RDC : Joseph Kabila sort de son silence, mais rate sa sortie médiatique
Après six ans de silence, l'ancien président congolais Joseph Kabila Kabange a accordé une interview au média sud-africain Sunday Times ce dimanche 23 février 2025. Cependant, loin de marquer un retour triomphal dans le débat politique, cette intervention a suscité des critiques et des interrogations sur son impact réel.
Dans cette interview, Joseph Kabila attribue la crise actuelle en RDC à la mauvaise gouvernance de son successeur, Félix Tshisekedi. Selon lui, cette crise, qui remonte à 2021, est à la fois sécuritaire, humanitaire, politique, sociale, morale et éthique.
« Au niveau national, la principale cause de cette crise est la volonté manifeste du leadership actuel de briser le Pacte républicain, issu du dialogue inter-congolais de Sun City et ayant abouti à une Constitution adoptée par référendum populaire en 2006 », a-t-il déclaré.
Il dénonce également des élections truquées en décembre 2023, qui, selon lui, ont amplifié l'illégitimité du pouvoir, réduit le poids de l'opposition et consolidé un régime autoritaire.
Une rhétorique de la victimisation politique ?
Joseph Kabila insiste sur un recul de la démocratie sous Félix Tshisekedi, citant des intimidations, des arrestations arbitraires, des exécutions extrajudiciaires et l'exil forcé de plusieurs figures politiques et sociales. Cette critique, bien que pertinente sur certains aspects, est perçue par certains observateurs comme une tentative de repositionnement politique plutôt qu'un véritable plaidoyer pour la démocratie.

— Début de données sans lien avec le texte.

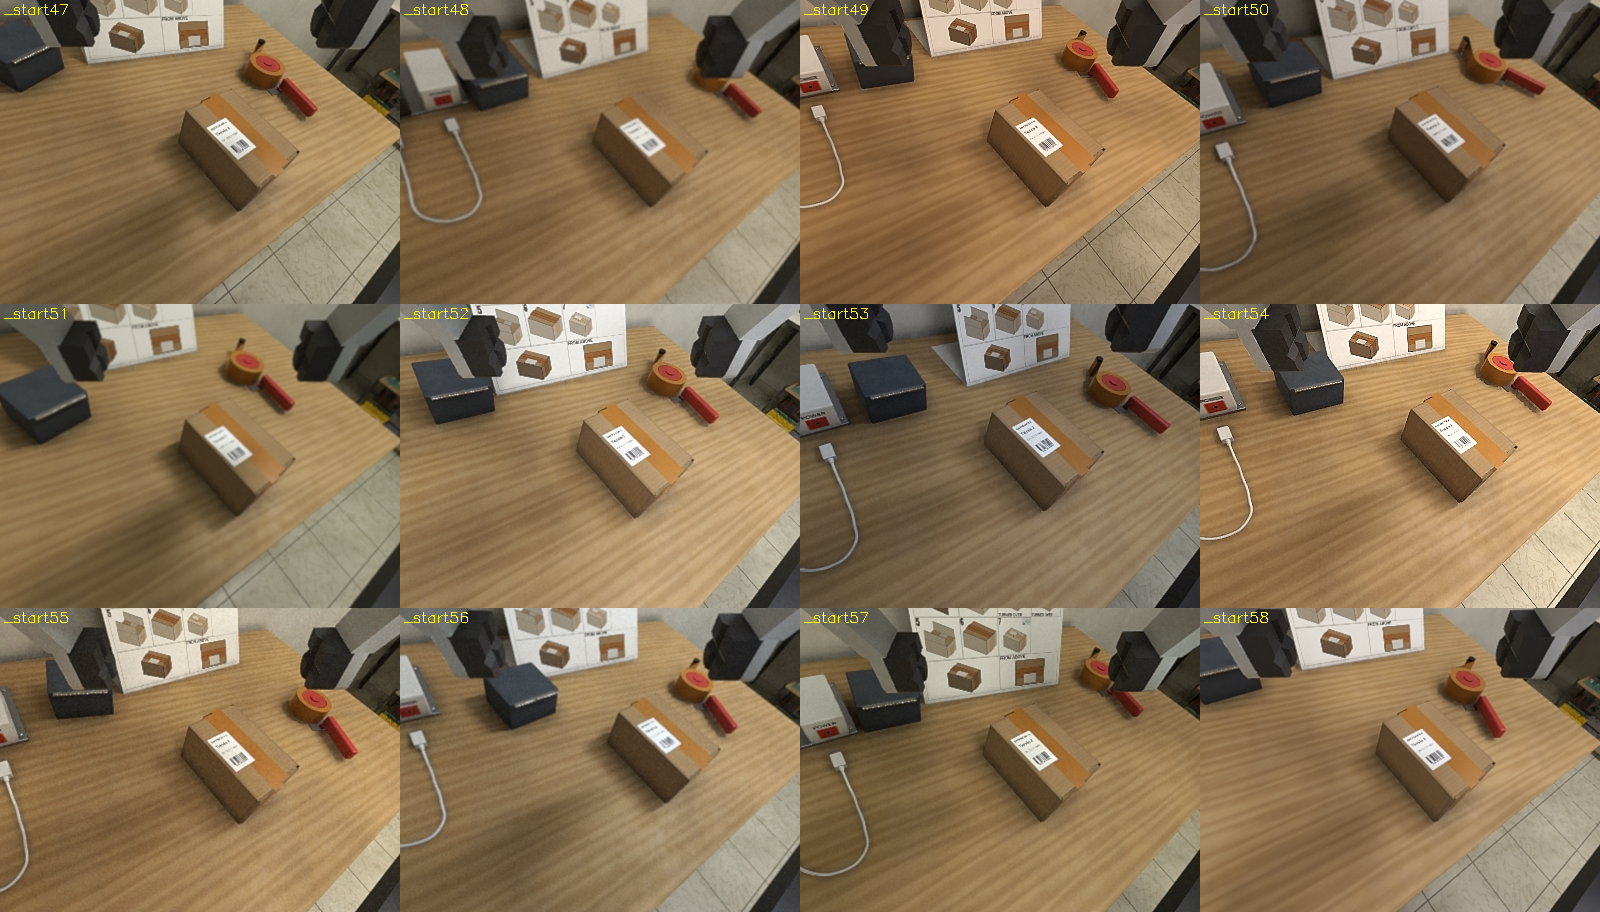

En effet, sous son propre règne (2001-2019), Kabila a été accusé de pratiques similaires : musellement de la presse, répression des opposants et gestion opaque du pouvoir. Cette contradiction fragilise son discours et soulève la question de sa crédibilité en tant que défenseur des institutions démocratiques.
La question du M23 et du Rwanda : une lecture partielle du conflit ?
Concernant la situation sécuritaire dans l'Est du pays, Joseph Kabila appelle à une solution globale et non à un simple renforcement militaire. Il critique la stratégie actuelle qui, selon lui, se concentre uniquement sur le M23 et le Rwanda, occultant d'autres groupes armés et enjeux sous-jacents.
Toutefois, sa lecture du conflit semble ignorer certaines responsabilités et complicités passées, notamment la gestion des groupes armés sous son administration et les alliances changeantes entre Kigali et Kinshasa.
Un retour politique incertain
Si Joseph Kabila voulait marquer les esprits avec cette intervention, l'effet semble mitigé. D'un côté, il tente de se repositionner en tant que voix critique du régime actuel, mais de l'autre, son passé alourdit son message.
Son silence de six ans, loin d'être un atout stratégique, pourrait s'avérer être une faiblesse, car la scène politique congolaise a évolué, avec de nouveaux acteurs et une opposition fragmentée.
En somme, si Joseph Kabila ambitionne un retour en politique, il devra convaincre non seulement par ses critiques, mais aussi par des propositions concrètes et une réflexion approfondie sur son propre bilan.